View Full Version : Sun Burned City - Critique Me, Please.
ldenman
Sep 8, 2007, 07:02 PM
This is a song I wrote and recorded.
I was curious if anyone would listen to it and let me know what they think?
I recorded it with Garageband.
http://lakedenman.com/songs/Sun%20Burned%20City%20Acoustic.mp3
Thanks for the feedback (no pun intended)
:)
ldenman
Sep 10, 2007, 01:27 PM
new linke: http://www.purevolume.com/lakedenman
Sun Burned City.
thanks.
CanadaRAM
Sep 10, 2007, 01:37 PM
Kudos for putting this "out there"
Took 3 or 4 tries to get the new link to play the song - then "problem loading page" when I went back
Sorry, but it didn't grab me - lost my attention before the chorus.
Needs something more arresting than a turn 'round the changes with strummed chords in the intro - an attractive picking pattern, or a lead/melody or just start in directly with a vocal.
The overall volume is way below the iTunes track I was just listenting to.
I understand if the vibe is intended to be super laid back and understated, but it's not for me, sorry.
Veritas&Equitas
Sep 11, 2007, 02:18 PM
I think it's alright. But it definitely sounds like a Okkervil River knockoff, like the male voice attempts to mimic Will Sheff to a T, except with a little less emotion.
ldenman
Sep 11, 2007, 03:44 PM
that's interesting; i've never listened to them.
gonna go buy a cd now and see how it sounds.
Freis968
Sep 28, 2007, 01:47 AM
The piano is excellent...the drums sound HORRIBLE! Sounds like a cheap 1980's drum machine. Also, the reverb on the guitar is way too much! The overall feeling is there, I like the mood you created very much and it is a very relaxing song to listen to. It sounds like a demo that needs to be worked on more. I think you could even "ditch" the drums to be honest and take the reverb way back on the guitar and you would have a real winner...also, make the water swirls a little bit lower in the mix.

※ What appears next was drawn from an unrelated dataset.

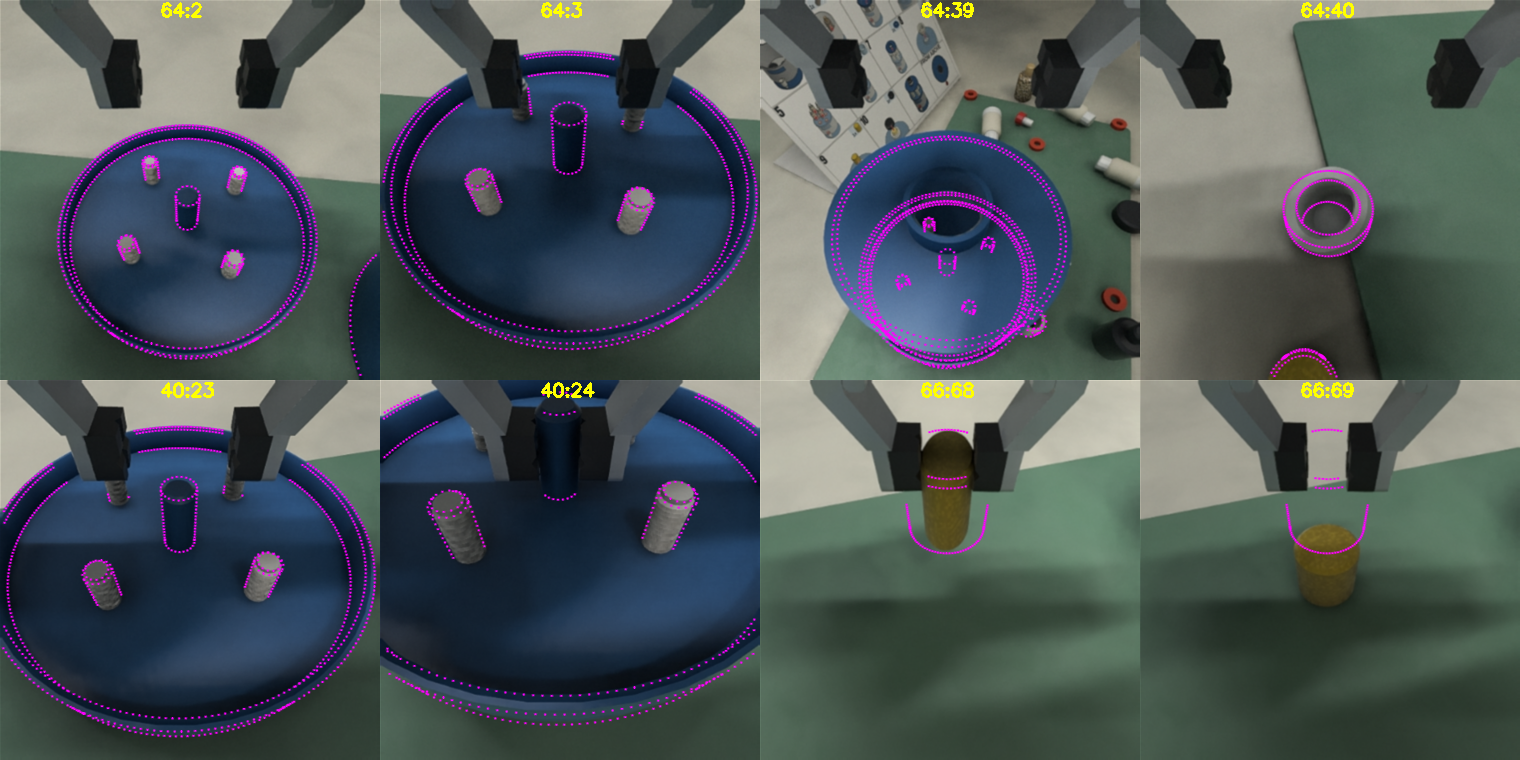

I look forward to hearing your progress.
user13
Sep 28, 2007, 09:46 AM
Yes, I heard better drums. But anyway, good effort.
QuarterSwede
Sep 28, 2007, 09:52 AM
Biggest problem for me was the Background vocals (BG Vox) were too loud. Back them off and pump yours up. You ought to be slightly louder than your guitar strumming.
Also, to be a little prodoucerish I wouldn't have the BG Vox come in until a little later in the song, at least the second verse or first round on the chorus. It leaves a little something new for later. Personally, I wouldn't be so minimalistic. Add some synth effects in there or at least a very quite version of the guitar you had in the sleepless knight song, something to make it not so boring.
Don't give up. I've heard much worse first demos that have become great songs. The idea you want to convey is there. It just needs a little help to become fantastic!
The piano is excellent...the drums sound HORRIBLE! Sounds like a cheap 1980's drum machine. Also, the reverb on the guitar is way too much! The overall feeling is there, I like the mood you created very much and it is a very relaxing song to listen to. It sounds like a demo that needs to be worked on more. I think you could even "ditch" the drums to be honest and take the reverb way back on the guitar and you would have a real winner...also, make the water swirls a little bit lower in the mix.
I look forward to hearing your progress.
Yes, I heard better drums. But anyway, good effort.
Wrong song guys. That would be "Sleepless Knight of the Rounded Off Table" NOT "Sunburned City which he wanted the critique on.